Der Iran ist sportlich für die WM qualifiziert und soll in einer Gruppe mit Belgien, Neuseeland und Ägypten spielen. Doch die jüngsten Entwicklungen werfen ernste Fragen auf:

  • Wird der Iran überhaupt an der WM teilnehmen?
  • Wie werden sich die politischen Spannungen auf den Spielbetrieb auswirken?
  • Kann die FIFA in diesem Konflikt vermitteln?

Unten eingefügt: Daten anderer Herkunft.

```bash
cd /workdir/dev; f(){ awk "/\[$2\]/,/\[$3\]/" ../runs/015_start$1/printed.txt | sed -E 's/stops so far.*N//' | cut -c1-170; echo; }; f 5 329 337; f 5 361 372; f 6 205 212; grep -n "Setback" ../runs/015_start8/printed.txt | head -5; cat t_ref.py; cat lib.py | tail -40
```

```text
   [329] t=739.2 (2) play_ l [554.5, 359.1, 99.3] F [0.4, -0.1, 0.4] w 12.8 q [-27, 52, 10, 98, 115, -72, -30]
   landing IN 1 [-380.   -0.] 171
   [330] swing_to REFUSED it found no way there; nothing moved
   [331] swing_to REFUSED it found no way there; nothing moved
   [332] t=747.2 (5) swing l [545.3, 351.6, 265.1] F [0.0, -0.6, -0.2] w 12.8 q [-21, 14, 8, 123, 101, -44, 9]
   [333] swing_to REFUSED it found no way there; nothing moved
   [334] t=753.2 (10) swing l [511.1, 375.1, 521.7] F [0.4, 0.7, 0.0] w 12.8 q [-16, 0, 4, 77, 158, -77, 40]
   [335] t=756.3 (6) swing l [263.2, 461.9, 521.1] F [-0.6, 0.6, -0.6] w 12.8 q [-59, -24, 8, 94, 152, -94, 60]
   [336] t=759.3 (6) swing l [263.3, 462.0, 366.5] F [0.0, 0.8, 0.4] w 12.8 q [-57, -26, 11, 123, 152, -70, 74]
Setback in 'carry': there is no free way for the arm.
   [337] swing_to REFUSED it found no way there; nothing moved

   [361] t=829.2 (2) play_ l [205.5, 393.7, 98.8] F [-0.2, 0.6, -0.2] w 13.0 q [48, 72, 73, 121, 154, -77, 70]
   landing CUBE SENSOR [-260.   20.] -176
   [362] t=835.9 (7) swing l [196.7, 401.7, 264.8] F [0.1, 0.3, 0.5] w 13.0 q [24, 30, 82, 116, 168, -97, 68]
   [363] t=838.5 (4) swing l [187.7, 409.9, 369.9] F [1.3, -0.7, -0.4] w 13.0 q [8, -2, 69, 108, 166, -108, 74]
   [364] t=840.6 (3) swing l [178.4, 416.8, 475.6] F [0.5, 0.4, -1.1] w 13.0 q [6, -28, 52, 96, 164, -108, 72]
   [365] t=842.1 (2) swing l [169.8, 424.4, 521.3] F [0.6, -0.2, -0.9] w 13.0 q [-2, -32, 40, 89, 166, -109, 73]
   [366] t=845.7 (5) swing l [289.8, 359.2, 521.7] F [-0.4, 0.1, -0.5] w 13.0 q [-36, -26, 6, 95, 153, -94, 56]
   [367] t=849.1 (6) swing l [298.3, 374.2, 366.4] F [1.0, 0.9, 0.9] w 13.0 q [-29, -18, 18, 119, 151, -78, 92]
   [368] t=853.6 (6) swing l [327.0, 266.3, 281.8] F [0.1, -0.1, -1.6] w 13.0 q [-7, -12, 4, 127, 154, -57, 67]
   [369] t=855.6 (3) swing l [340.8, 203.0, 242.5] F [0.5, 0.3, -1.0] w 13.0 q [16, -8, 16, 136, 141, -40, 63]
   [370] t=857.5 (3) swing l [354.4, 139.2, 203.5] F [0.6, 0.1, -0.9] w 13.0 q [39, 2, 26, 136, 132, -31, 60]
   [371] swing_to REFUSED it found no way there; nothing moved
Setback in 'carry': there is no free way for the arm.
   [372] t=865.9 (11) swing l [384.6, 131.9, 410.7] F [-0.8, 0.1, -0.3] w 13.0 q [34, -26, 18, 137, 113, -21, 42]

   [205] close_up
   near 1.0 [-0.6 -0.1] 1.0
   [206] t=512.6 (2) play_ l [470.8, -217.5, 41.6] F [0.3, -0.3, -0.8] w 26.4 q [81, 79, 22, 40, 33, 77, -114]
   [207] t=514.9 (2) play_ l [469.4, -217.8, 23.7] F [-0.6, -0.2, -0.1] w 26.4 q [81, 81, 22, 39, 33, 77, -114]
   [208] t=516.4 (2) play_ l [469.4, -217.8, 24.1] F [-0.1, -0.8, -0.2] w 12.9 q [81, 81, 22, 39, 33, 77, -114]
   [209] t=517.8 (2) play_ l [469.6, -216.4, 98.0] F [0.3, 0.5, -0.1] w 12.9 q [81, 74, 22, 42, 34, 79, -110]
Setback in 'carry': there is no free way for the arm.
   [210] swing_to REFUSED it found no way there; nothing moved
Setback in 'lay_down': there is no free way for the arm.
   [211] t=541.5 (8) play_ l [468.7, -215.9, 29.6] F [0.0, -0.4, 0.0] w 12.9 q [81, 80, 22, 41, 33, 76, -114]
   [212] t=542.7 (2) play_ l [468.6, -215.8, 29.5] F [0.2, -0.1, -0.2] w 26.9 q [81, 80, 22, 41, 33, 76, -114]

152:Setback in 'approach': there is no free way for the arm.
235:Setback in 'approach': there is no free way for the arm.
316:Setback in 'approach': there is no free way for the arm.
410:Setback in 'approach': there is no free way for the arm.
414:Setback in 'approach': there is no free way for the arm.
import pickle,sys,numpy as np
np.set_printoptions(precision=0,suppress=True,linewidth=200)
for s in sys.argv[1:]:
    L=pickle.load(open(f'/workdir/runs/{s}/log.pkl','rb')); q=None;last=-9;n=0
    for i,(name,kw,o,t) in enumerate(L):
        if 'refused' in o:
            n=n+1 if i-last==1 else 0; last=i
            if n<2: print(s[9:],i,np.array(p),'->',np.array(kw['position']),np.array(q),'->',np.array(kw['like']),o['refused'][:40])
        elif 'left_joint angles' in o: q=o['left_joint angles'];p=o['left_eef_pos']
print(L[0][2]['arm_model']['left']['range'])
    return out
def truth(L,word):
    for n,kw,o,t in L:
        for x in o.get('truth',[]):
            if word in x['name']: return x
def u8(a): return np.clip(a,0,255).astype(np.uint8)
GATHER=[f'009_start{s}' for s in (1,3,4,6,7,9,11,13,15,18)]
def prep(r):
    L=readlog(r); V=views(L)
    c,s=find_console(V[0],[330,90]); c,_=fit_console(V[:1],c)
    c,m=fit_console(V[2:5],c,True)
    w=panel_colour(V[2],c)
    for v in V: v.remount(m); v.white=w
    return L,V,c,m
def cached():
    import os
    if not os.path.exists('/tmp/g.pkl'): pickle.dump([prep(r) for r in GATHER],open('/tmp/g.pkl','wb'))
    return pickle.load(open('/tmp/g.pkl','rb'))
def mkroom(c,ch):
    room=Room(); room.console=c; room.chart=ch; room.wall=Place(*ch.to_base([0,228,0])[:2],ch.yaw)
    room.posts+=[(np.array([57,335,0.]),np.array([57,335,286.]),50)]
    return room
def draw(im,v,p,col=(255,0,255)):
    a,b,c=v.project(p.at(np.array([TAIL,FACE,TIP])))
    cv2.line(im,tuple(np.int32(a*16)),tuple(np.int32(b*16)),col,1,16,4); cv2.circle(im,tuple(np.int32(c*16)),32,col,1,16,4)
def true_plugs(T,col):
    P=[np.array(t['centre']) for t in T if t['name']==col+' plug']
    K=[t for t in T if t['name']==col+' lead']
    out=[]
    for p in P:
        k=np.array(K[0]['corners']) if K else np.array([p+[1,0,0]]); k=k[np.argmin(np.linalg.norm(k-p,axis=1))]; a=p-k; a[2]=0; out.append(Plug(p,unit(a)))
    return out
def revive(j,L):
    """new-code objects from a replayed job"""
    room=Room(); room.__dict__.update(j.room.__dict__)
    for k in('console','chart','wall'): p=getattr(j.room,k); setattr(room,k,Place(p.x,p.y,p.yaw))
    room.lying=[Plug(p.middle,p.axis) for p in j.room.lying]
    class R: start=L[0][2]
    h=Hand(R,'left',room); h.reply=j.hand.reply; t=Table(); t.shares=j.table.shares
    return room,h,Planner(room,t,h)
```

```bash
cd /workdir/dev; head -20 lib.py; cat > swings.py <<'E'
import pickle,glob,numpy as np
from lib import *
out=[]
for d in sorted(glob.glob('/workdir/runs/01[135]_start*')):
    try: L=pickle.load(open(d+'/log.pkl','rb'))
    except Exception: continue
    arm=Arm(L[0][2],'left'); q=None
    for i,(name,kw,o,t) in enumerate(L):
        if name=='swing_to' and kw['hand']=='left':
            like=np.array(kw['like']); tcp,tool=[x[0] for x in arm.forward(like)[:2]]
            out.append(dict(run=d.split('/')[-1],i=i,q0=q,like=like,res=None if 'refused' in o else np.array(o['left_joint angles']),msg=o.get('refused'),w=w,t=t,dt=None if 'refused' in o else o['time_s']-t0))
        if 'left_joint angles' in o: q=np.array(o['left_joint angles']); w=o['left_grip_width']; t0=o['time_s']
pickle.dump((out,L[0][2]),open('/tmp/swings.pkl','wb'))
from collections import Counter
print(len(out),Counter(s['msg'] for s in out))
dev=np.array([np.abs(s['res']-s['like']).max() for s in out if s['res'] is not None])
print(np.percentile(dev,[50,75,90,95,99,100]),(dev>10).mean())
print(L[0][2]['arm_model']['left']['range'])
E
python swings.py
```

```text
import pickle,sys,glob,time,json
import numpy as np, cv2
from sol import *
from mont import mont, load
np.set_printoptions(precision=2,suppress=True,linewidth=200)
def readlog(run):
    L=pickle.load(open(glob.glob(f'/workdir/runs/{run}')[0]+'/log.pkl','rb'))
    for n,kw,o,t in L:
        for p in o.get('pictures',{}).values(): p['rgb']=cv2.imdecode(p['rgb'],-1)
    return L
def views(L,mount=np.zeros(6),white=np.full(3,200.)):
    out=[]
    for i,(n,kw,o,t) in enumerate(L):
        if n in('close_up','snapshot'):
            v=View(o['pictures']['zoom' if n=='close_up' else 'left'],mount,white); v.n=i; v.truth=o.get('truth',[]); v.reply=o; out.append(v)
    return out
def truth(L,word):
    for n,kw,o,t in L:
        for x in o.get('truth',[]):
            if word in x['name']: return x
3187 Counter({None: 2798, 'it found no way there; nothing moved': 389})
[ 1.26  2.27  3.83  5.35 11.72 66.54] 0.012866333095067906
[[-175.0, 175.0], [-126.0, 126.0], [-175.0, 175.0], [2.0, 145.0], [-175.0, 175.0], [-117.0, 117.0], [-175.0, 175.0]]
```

Die Situation wird durch kontroverse Äußerungen weiter verkompliziert. Donald Trumps WM-Beauftragter Andrew Giuliani schrieb auf der Plattform X zum Tod des Ajatollahs: „Morgen kümmern wir uns um Fußballspiele, heute feiern wir die Chance auf Freiheit.“ Solche Statements heizen die angespannte Atmosphäre zusätzlich an.

Die kommenden Wochen werden zeigen, ob der Fußball in dieser politisch hochbrisanten Situation Brücken bauen kann oder ob die WM von den geopolitischen Konflikten überschattet wird. Die Entscheidung des iranischen Fußballverbands wird mit Spannung erwartet.